We have cron bots… So yeah, that’s how this is done. And that’s something we extended ourselves with using a thing called Cloud Scheduler, that Google Cloud can provide us. So we kick off that action… But already, Probot uses a thing called Octokit, that gives you access to a ton of different GitHub events. There’s far more than I would have originally thought. It’s definitely something we’re checking out. You can trigger on all sorts of things, and it’s very fine-grained, down to a pull request open, to synchronization, comments, labels…
Wow.
So you can get pretty exact to when you want to take some sort of action and run some script.
Very cool. So what does the future look like for you? Would you still continue to use Probot? Would you use Actions? Would you have a mix?
We started doing this before Actions was around, which is why we made the choices we did. We didn’t have a chance to evaluate Actions. I think if we started today, we would definitely consider Actions… But there are a few constraints - Actions don’t deal very well with long-running tasks, so that can be problematic.

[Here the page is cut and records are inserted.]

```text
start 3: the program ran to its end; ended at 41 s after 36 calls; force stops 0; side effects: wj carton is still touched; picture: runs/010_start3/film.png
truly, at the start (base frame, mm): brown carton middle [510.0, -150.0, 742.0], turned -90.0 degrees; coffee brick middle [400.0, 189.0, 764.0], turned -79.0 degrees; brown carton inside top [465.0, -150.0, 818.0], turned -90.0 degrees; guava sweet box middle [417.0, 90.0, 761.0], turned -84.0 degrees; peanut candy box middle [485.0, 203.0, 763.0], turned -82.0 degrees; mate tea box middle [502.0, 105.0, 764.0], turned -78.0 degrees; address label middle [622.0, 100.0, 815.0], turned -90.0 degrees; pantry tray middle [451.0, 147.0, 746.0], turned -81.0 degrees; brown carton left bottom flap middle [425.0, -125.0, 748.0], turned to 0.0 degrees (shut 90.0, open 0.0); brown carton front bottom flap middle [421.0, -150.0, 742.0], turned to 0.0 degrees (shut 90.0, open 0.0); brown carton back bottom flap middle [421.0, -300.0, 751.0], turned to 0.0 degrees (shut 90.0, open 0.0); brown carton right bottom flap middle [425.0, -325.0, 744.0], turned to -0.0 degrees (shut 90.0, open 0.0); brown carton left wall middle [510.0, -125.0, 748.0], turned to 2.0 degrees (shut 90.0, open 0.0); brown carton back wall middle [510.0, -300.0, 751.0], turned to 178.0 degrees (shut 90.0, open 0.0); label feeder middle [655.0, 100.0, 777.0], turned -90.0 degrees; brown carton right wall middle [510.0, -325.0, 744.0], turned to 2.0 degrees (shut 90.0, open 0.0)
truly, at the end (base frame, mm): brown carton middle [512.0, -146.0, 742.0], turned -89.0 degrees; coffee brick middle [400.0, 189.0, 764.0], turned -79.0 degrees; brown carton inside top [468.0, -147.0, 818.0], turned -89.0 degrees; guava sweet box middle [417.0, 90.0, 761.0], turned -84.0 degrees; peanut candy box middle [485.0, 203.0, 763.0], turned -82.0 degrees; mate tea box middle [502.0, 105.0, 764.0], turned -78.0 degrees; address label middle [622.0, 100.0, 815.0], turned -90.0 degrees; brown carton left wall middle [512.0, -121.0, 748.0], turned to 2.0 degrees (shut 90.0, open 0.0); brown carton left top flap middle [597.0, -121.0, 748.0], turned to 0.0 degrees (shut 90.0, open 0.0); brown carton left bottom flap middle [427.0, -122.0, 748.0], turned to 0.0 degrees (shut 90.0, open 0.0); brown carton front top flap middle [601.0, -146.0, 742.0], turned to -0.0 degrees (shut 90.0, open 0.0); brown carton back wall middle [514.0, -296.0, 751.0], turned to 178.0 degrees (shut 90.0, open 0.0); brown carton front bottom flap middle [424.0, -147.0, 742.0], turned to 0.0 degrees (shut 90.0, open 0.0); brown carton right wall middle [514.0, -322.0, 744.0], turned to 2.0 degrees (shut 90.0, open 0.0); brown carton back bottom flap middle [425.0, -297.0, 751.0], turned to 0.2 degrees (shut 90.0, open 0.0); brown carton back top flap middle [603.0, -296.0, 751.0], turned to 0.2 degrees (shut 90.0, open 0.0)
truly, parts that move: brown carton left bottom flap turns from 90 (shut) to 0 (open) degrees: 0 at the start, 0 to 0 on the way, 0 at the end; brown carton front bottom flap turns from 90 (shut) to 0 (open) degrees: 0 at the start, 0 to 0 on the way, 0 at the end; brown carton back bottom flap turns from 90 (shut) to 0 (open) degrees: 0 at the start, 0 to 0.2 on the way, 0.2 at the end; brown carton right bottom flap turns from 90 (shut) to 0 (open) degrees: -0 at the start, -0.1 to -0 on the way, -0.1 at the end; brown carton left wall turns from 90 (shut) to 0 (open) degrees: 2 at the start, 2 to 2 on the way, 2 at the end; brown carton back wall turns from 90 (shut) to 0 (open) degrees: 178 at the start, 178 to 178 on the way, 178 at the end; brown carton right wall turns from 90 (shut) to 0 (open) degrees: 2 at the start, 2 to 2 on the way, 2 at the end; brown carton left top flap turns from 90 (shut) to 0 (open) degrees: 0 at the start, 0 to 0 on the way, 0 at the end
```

It’s also hard if we ever wanted to scale up.
[39:44] So we used a thing called Google Cloud Functions, which ultimately takes a small bit of Node.js (or a few other languages; in our case it’s Node) and executes it for us on an event hook. It starts up a service when we need it, and shuts it down, so it costs us very little money… And we could adapt that into Docker containers fairly straightforward, and then maybe eventually we need a Kubernetes cluster… Who knows.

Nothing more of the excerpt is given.